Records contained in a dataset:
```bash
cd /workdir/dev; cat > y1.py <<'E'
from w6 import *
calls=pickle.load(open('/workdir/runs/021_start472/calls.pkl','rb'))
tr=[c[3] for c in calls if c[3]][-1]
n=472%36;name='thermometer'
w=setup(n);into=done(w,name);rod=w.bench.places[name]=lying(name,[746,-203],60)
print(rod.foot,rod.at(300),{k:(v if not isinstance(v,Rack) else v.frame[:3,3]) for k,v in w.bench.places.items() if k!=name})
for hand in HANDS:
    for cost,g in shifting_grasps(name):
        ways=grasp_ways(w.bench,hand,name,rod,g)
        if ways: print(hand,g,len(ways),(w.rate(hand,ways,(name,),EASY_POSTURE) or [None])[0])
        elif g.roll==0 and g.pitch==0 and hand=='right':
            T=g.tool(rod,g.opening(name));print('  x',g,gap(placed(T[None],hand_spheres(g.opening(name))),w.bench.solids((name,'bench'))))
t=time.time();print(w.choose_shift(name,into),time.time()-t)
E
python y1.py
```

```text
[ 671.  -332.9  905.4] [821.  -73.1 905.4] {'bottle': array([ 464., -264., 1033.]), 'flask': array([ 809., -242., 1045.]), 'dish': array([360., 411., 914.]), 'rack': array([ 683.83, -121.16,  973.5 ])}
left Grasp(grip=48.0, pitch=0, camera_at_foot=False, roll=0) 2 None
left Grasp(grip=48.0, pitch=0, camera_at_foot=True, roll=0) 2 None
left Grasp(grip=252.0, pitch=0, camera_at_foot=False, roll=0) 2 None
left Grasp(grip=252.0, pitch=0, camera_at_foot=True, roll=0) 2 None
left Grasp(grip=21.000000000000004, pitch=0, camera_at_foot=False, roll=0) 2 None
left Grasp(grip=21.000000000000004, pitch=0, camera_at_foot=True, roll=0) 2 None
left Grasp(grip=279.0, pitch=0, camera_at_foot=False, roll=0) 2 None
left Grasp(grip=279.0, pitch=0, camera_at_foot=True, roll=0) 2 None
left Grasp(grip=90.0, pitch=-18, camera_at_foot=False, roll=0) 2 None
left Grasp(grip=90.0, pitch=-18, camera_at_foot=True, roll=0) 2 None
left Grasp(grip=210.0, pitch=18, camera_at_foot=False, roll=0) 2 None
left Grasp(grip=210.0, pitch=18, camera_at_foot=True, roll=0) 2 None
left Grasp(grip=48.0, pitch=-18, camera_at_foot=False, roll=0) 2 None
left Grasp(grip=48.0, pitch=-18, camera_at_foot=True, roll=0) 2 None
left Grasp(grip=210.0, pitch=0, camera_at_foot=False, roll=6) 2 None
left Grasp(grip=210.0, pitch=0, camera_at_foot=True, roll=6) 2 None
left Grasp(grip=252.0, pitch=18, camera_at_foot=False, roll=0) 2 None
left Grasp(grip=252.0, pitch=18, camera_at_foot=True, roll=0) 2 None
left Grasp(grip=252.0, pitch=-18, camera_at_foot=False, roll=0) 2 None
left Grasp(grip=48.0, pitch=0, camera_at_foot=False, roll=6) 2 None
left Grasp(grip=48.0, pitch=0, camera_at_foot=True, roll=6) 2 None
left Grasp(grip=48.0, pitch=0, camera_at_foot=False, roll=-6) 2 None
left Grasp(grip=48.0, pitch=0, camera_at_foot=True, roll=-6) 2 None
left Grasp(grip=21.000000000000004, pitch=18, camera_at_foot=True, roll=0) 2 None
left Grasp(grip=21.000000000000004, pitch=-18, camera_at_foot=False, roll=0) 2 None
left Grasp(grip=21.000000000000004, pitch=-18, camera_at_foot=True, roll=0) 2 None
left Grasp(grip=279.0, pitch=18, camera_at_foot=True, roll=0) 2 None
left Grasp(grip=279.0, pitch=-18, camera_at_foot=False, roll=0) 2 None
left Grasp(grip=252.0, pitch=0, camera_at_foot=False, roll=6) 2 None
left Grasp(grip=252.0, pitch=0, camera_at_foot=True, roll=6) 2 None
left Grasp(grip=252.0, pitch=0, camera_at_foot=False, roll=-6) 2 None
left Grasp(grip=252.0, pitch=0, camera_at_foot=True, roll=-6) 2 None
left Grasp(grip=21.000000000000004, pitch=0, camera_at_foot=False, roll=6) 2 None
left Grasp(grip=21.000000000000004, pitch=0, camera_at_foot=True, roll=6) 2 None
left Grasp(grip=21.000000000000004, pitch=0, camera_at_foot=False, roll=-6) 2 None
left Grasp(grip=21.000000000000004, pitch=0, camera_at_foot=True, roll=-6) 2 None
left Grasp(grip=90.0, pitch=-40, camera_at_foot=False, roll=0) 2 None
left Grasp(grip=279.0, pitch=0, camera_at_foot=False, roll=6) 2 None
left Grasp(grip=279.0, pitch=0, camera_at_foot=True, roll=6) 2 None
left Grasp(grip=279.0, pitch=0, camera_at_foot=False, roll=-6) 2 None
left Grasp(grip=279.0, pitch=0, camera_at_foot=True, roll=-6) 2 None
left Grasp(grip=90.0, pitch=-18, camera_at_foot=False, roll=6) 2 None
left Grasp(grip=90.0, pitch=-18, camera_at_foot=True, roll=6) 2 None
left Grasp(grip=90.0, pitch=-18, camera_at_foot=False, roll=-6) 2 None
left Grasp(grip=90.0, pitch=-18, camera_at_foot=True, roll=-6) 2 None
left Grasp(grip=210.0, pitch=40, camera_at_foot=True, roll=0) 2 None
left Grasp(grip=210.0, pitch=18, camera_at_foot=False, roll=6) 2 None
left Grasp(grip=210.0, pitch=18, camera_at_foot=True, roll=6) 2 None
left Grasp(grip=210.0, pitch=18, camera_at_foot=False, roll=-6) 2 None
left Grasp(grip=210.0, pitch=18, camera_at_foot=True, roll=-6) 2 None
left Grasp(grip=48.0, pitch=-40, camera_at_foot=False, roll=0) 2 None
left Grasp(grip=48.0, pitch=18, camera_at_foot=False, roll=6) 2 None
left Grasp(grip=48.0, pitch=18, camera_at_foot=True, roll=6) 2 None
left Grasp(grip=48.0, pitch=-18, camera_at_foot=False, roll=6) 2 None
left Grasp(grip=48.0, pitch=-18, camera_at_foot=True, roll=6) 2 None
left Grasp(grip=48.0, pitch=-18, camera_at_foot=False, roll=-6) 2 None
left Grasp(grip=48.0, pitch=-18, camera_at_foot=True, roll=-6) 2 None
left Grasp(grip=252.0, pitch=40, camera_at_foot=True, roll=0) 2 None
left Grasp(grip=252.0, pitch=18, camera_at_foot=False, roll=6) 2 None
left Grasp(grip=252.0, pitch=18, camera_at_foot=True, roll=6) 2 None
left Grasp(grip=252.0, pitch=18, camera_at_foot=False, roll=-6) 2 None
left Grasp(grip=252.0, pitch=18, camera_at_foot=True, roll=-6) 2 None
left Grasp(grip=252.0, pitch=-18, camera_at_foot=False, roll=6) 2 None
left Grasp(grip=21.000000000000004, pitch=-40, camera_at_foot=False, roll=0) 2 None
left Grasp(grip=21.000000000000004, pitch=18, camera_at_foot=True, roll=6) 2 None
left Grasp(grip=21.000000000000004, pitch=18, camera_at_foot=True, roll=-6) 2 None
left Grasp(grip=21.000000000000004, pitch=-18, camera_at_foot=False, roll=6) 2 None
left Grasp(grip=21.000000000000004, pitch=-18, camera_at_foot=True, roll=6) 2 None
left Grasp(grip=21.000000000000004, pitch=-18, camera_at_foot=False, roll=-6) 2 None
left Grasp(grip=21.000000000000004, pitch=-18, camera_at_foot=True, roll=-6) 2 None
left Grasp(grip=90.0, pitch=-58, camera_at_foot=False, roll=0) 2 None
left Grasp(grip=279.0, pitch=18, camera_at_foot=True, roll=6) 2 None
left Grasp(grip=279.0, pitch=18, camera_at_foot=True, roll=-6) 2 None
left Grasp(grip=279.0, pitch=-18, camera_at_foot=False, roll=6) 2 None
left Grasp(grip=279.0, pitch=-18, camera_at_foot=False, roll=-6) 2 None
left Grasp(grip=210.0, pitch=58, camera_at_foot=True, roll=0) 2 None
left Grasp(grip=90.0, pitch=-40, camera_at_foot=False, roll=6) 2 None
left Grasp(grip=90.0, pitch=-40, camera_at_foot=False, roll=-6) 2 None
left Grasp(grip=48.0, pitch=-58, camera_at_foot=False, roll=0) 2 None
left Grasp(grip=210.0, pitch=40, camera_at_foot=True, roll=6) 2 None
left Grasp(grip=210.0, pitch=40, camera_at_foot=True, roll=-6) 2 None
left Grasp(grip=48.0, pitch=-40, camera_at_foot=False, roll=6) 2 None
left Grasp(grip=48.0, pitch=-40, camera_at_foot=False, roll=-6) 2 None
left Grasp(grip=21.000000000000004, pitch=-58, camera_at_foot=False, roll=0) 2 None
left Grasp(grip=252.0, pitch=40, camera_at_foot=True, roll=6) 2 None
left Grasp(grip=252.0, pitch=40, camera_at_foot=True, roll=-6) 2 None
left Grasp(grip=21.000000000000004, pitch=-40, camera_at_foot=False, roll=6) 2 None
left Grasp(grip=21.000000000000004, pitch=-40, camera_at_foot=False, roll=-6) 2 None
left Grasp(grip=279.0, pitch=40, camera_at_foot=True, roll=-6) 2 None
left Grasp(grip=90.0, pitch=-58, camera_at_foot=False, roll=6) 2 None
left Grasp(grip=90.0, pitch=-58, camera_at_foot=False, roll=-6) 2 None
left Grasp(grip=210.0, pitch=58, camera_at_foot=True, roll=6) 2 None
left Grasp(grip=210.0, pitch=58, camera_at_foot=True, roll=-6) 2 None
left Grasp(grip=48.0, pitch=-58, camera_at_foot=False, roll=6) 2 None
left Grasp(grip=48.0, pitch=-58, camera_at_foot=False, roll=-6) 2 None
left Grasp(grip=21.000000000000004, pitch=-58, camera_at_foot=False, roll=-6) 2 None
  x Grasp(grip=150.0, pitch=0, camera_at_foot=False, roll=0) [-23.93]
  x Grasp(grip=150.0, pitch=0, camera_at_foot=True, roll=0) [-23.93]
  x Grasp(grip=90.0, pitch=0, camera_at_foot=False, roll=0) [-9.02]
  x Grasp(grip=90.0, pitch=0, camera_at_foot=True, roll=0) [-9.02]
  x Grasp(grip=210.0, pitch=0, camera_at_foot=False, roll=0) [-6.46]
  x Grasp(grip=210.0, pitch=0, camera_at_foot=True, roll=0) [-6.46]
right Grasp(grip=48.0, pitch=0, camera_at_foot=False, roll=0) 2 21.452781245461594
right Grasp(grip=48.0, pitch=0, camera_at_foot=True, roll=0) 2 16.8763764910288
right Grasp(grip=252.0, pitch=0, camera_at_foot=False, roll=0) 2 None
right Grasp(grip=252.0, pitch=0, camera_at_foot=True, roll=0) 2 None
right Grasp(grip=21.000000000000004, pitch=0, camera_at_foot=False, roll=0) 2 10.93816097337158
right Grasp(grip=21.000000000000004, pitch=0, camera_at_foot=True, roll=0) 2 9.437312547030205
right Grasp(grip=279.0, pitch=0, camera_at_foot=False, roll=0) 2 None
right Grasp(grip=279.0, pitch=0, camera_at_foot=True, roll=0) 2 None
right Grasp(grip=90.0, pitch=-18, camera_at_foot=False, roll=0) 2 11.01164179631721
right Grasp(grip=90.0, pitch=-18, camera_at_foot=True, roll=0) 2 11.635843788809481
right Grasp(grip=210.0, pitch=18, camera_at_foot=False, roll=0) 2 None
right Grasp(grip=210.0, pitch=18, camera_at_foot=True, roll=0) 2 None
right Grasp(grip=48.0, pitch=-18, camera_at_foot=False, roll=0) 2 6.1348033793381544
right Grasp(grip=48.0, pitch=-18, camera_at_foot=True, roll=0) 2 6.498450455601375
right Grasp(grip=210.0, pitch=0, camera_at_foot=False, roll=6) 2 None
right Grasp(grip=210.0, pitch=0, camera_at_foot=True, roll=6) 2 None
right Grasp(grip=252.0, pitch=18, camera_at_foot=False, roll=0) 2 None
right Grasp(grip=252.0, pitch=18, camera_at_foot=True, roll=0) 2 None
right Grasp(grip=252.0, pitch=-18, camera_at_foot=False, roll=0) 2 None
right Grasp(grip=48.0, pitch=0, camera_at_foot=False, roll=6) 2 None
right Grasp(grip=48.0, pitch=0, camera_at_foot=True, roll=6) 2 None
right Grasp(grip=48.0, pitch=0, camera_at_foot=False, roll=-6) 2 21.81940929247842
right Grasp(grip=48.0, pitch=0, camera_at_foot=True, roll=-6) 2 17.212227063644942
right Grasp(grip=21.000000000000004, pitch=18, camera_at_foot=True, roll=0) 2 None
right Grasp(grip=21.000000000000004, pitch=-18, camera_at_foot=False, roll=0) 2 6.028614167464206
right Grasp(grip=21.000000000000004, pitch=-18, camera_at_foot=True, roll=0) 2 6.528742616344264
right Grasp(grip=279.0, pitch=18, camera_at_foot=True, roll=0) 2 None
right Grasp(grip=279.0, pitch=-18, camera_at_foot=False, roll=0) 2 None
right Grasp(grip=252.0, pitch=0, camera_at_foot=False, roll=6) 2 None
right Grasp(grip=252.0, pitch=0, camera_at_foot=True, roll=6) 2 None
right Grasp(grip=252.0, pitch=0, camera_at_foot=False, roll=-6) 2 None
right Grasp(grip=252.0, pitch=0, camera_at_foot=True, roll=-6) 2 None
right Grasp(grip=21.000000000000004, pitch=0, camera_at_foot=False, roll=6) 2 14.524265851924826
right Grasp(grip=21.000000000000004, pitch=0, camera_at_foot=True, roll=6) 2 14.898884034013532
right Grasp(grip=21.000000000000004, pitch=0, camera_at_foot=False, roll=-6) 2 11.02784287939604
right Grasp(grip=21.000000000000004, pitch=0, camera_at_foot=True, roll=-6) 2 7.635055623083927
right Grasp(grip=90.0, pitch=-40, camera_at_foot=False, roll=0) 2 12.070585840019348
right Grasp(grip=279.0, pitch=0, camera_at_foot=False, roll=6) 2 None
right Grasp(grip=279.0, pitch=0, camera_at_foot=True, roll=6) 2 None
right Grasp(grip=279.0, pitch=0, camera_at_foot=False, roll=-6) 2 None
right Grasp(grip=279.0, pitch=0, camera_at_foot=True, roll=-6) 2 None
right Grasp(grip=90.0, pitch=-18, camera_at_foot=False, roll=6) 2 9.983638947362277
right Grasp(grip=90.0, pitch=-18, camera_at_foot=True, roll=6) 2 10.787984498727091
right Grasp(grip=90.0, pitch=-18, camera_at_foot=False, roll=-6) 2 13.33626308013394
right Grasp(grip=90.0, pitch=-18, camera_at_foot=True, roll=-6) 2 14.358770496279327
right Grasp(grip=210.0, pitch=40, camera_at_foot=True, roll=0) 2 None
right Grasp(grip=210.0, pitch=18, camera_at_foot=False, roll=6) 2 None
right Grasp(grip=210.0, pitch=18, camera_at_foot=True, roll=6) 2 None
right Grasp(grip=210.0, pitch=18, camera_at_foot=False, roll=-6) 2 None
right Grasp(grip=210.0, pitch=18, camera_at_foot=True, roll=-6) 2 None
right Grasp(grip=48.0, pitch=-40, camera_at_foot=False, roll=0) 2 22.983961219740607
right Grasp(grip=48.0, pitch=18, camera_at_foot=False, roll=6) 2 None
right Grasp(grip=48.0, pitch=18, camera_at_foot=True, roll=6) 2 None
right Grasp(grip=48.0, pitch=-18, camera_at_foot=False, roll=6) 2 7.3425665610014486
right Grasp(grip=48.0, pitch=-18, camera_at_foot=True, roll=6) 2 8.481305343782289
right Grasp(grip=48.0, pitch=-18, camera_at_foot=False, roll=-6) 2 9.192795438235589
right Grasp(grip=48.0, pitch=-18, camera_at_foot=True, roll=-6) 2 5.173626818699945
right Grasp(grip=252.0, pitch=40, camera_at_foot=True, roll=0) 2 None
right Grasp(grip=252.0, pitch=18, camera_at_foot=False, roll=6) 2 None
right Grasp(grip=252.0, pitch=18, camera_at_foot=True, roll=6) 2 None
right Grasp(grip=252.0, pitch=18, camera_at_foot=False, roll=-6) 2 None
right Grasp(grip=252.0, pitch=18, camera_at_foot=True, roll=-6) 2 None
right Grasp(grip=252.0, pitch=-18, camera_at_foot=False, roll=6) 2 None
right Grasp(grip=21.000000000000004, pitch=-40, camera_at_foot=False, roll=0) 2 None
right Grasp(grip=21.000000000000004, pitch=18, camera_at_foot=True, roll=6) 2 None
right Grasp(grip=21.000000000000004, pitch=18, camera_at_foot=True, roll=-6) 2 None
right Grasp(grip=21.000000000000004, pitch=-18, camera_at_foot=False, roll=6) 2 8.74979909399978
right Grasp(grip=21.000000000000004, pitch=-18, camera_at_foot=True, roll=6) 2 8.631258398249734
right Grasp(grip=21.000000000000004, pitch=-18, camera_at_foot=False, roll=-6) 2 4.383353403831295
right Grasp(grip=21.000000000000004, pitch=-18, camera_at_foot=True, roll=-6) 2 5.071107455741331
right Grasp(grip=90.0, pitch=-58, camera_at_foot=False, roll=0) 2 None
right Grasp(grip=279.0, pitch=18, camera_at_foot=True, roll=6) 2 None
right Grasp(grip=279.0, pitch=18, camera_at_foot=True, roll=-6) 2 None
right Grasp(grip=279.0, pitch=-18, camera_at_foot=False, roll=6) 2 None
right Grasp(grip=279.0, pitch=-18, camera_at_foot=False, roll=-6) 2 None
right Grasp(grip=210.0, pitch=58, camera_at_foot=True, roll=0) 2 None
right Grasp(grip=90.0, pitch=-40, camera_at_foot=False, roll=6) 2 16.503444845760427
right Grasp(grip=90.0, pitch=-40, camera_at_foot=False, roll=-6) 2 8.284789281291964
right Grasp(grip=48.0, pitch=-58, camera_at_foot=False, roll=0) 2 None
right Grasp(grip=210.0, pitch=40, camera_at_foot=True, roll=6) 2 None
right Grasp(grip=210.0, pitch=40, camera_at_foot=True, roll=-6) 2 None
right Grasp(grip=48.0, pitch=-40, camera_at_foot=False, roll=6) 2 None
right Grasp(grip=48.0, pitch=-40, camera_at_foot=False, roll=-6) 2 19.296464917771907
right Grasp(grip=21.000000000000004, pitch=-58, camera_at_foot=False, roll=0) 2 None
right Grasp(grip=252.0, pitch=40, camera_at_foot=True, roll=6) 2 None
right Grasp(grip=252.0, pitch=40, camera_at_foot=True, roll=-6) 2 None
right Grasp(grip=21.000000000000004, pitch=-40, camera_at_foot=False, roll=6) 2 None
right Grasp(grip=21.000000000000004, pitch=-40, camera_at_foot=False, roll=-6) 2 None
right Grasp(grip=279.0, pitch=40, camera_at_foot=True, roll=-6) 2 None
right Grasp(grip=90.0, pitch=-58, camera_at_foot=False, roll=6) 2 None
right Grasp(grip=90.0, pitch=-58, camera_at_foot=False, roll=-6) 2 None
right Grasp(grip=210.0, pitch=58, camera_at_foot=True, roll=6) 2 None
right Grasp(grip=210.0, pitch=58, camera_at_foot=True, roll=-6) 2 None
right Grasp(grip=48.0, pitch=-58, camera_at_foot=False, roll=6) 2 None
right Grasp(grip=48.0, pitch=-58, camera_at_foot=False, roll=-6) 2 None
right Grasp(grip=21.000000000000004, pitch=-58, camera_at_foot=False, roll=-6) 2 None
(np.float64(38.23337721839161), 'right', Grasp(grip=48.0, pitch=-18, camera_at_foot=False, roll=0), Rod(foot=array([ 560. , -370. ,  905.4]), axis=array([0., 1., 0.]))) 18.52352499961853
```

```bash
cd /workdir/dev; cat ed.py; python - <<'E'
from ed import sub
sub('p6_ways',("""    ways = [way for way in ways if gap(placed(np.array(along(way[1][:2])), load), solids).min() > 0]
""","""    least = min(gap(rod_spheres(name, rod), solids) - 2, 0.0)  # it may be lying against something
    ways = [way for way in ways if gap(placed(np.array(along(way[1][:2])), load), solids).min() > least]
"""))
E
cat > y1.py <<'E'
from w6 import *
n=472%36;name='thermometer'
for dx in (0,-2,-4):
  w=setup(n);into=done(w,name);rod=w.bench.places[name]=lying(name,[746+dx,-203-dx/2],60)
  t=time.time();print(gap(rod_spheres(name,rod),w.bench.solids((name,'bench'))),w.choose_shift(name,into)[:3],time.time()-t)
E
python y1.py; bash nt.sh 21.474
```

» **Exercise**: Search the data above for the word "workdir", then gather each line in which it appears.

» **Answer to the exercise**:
cd /workdir/dev; cat > y1.py <<'E'
calls=pickle.load(open('/workdir/runs/021_start472/calls.pkl','rb'))
cd /workdir/dev; cat ed.py; python - <<'E'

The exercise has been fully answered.